Ülkemizin içinde bulunduğu koşullar beni karamsarlığa doğru itiyor. Sorumluluk sahibi düşünen insanların mutlu olduğunu sanmıyorum. İnsan olarak ne değerimiz ne ederimiz ne de kıymetimiz var ülkemizde. Her gün insanlarımızın bazıları alınmayan önlemler sebebiyle ölüyor bazıları da şehit oluyor. Bu coğrafyanın, bu toprakların kaderine işlemiş bu sanırım. Daha özgür olabileceğimiz bir coğrafya da yaşasaydık her şey çok daha farklı olabilirdi hiç kuşkusuz. Bizimde talihsizliğimiz, yazgımız bu… Bu ülkede doğmak ve ölmek…
Yaşam zaten büyük şeylerden ibaret değil. Keşke bu mutsuz ölümler olmazsa hayatta. İnsanları sen bucusun sen ocusun diye ayırmasalar. Beklentilerimiz daha az olsa. Hırslarımız, egolarımız… İnsanları senden, benden değil diye yaftalamak moda oldu son yıllarda. Son günlerde ise gündemden şehit haberleri hiç düşmüyor. Yaşanan acıları en çok da yaşayanlar bilir. Bizlerde onların duygularını hissetmeye çalışarak, ruhen yanlarında olmaya çalışıyoruz sadece ve sadece. Ama bazılarımız da ne yazık ki cenazelerde, acılardan çok, altında yatan ironiyi takip ediyorlar.

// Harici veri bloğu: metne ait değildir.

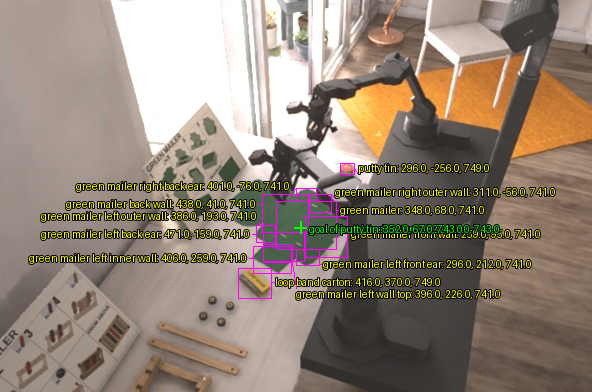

Acıların karanlığında yapayalnız kalan, hiç bir şey yapamadan siyaseti sorgulayan bir yarbayın sarf ettiği sözler mesela. Şehit Yüzbaşı Ali Alkan’ın cenazesinde olanlar. Ağabeyi Yarbay Mehmet Alkan’ın haklı olarak gündemi sorgulaması ile Aktroller tarafından linç edilmeye çalışılması hiç de insani bir durum değildir. Akıl almaz çirkin yöntemlerle saldıran kendilerini kurtarıcı zanneden, ama savaş olursa ilk önce kaçacak olan çatlak beyinler sosyal medya da savaş açtı adeta. ”Neden diye” soramaz mı insan. “Düne kadar çözüm diyenler, ne oldu da şimdi sonuna kadar ‘savaş’ deniyor?” diye sorgulanamaz mı?
Yaşanan acılar yok mu sayılıyor bu ülkede. Daha da ilerisi sizler delice anayasa dışı işler yaparken bizler de delice yasa dışı sorgulama yapamaz mıyız?
Komutanın yaşadığı acıları bertaraf edip olayı siyasal arenaya taşımaları oldukça tuhaf bir durum. Bir yandan acı çekenler gözler önündeyken diğer yandan kendisine fayda sağlamaya çalışanları görürsünüz en fazla. Bir çok şeyi hayat devam ediyor diye es geçtiğimizin farkında değiliz. Hayatı devama zorlayan şartların altındaki ironi, ülkemizde sanki insanca yaşamayı, insanı duyguları kaybetmemiz isteniyor gibi… Bırakın cenaze yakınları acılarını paylaşsın, zamanla acılar evrimleşiyor olsa da en çok onlar çekiyor bu kederi. Bizim payımıza düşen de; insan olmanın var olmanın, ruhen acıları kederi yaşamanın, paylaşmanın evrenselliği… Her acı aynı, her dert birbirine benzer insanlar arasında.
Bizler ne kadar gerçekleri es geçebiliyorsak da bütün bu olan bitenler yaşanıyor ne yazık kı ülkemizde. Yalanlar yalanlar. Acı, keder. Bıkkınlık. Yalnızlık. Hayal kırıklığı. Nefret. Öfke... Ülkemiz düşüşe geçti. Ama ne düşüş!